Ее утешает милиционер — румяный, здоровый, плечистый и очень молодой. Похож на Алешу Поповича с картины Васнецова. До того похож, что ловишь себя на смешной мысли: если сейчас посмотреть на картину в Третьяковке, то лошадей на полотне будет по-прежнему три, а всадников-то уже два!
Алеша Попович, присев перед девочкой на корточки, говорит сочным окающим баском:
— Не плачь, кукла, найдем твою маму.
«Кукла» заливается еще громче, еще отчаяннее. Дома ее, наверно, пугали милиционером («Вот будешь плакать — отдам тебя милиционеру!»), а здесь, на улице, как только мама куда-то исчезла, страшный милиционер сам подошел к ней, да еще смотрит в упор своими огромными глазищами, да еще гладит по русой головке огромной, жесткой, богатырски-неумелой рукой. Попробуй тут не испугайся!
Останавливаются прохожие. И, конечно, начинают ругать маму-растяпу. Особенно стараются женщины.
— Наверно, зашла в какой-нибудь магазин и забыла все на свете!
— У таких надо отбирать детей!
— Ну, это вы уж слишком — отбирать!
— Именно отбирать. И отдавать на воспитание желающим. Да я бы первая взяла такую прелестную девчушку. А вы бы разве не взяли?!

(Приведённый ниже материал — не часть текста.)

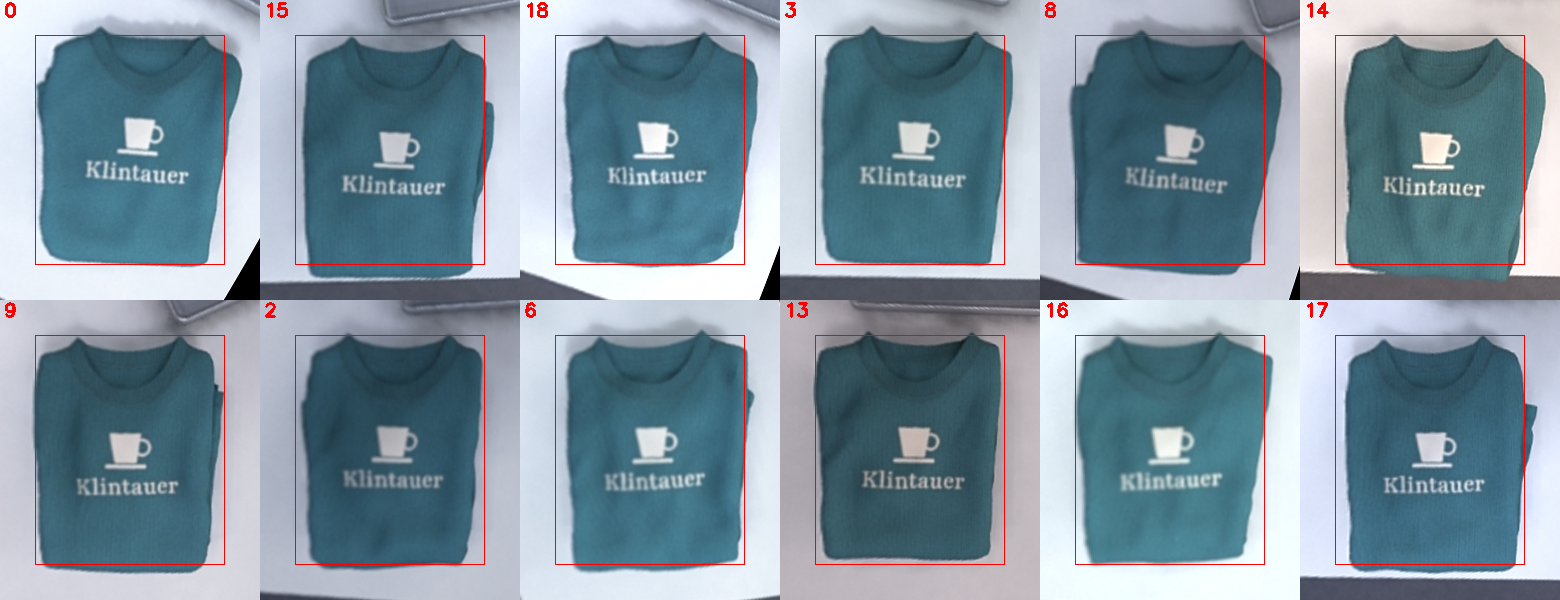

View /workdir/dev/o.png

И вдруг появляется мама. Бледная, глаза несчастные, шляпка на боку. Действительно, зашла в магазин и… «забыла все на свете».
— Галочка!.. Доченька!..
Алеша Попович делает маме-растяпе внушение, но она его не слушает. Прижала к себе свою Галочку и целует ее в щеки, в нос, в лоб, в уже сухие, веселые глазки. Все кончилось хорошо. Можно расходиться.
И все расходятся, мгновенно забыв и плач девочки, и ее маму-растяпу, и Алешу Поповича с погонами старшины милиции на саженных плечах. Он тоже возвращается на свой пост. На его румяном, очень русском лице написано: «Н-д-а-а, это тебе не то, что сидеть на рыжем коньке в Третьяковке! Хлопотливая службишка!»
Но я отвлекся. Приступаю к описанию необыкновенного уличного происшествия, свидетелем которого был сам в конце минувшего лета.
Я приехал в город по делам на один день из подмосковного санатория. Был знойный летний полдень, когда мягкие московские краски становятся резкими и яркими настолько, что даже наш серый, заезженный асфальт делается ослепительно белым, как на юге, и почему-то кажется, что вот дойдешь до угла — и там тебе в глаза густым ультрамарином плеснет море!
Я шел вверх по Петровке — к Эрмитажу и, вдыхая бензиновый перегар, с вожделением мечтал о том, как, покончив с делами, снова вернусь под сень вековых берез полюбившегося мне санаторного парка.
И вдруг я увидел, что впереди что-то случилось. Остановившиеся машины и люди образовали на площади в конце Столешникова переулка густую «пробку». Движимый любопытством, я ускорил шаг. Подхожу и слышу поразительный по красоте и силе мужской бас.
Спрашиваю стоящих людей:
— Что случилось?
— Поет!
— Кто поет?
— Неужели не слышите? И не мешайте, пожалуйста!
Звуки несутся из переулка, откуда-то сверху, вроде с неба. Что за наваждение?! Уж не ангел ли небесный распелся по случаю хорошей погоды? Но ведь ангелы — они должны «воздавать хвалу творцу» тенорами сладчайшими, дискантами, в крайнем случае фистулой, а тут — бас, земной, глубокий, бархатный!
В толпе шепчутся.
— Ну и голосище!.. Просто шаляпинский!